If someone scores 6 on a test and someone else scores 7 we tend to see the difference as significant. We a difference in numbers as somehow more precise than the difference between the words “more” and “ less”.


Good psychometric tests use STANDARD SCORES, the NORMAL CURVE OF DISTRIBUTION, STANDARD OF ERROR OF MEASUREMENT and a range of sophisticated statistical techniques to highlight how much reliance you can put on the numbers testing produces.


This might seem a waste of time, given that you’re using tests to make important and often urgent decisions. Put this characteristic of testing another way and it becomes clearer why it’s a real benefit. Testing highlights what is significant about a person and prevents you from over-interpreting insignificant details.

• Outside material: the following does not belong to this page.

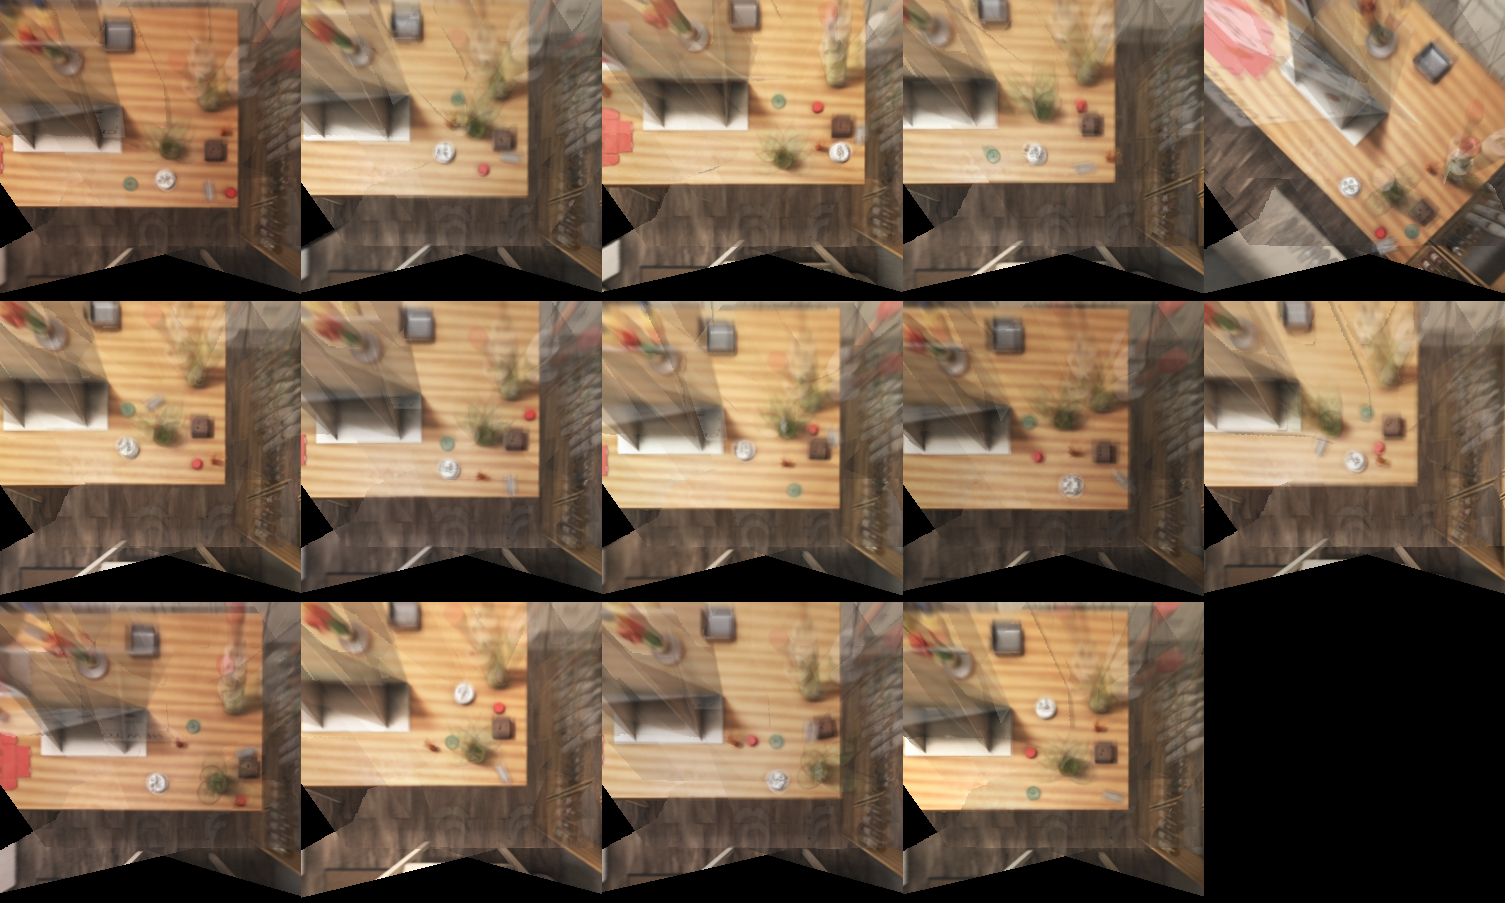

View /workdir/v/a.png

Dealing with people is a complex business and anything that can help us focus on key issues will, in the end, help us make better decisions.


The issue of Over-Interpretation highlights another point. Since tests use numbers there’s a tendency to over-rely on them. Thomas International stresses that tests should never be used on their own. They provide very rich information on specific areas of human functioning but you need to use them with other techniques to get the rounded information you require to make a crucial decision.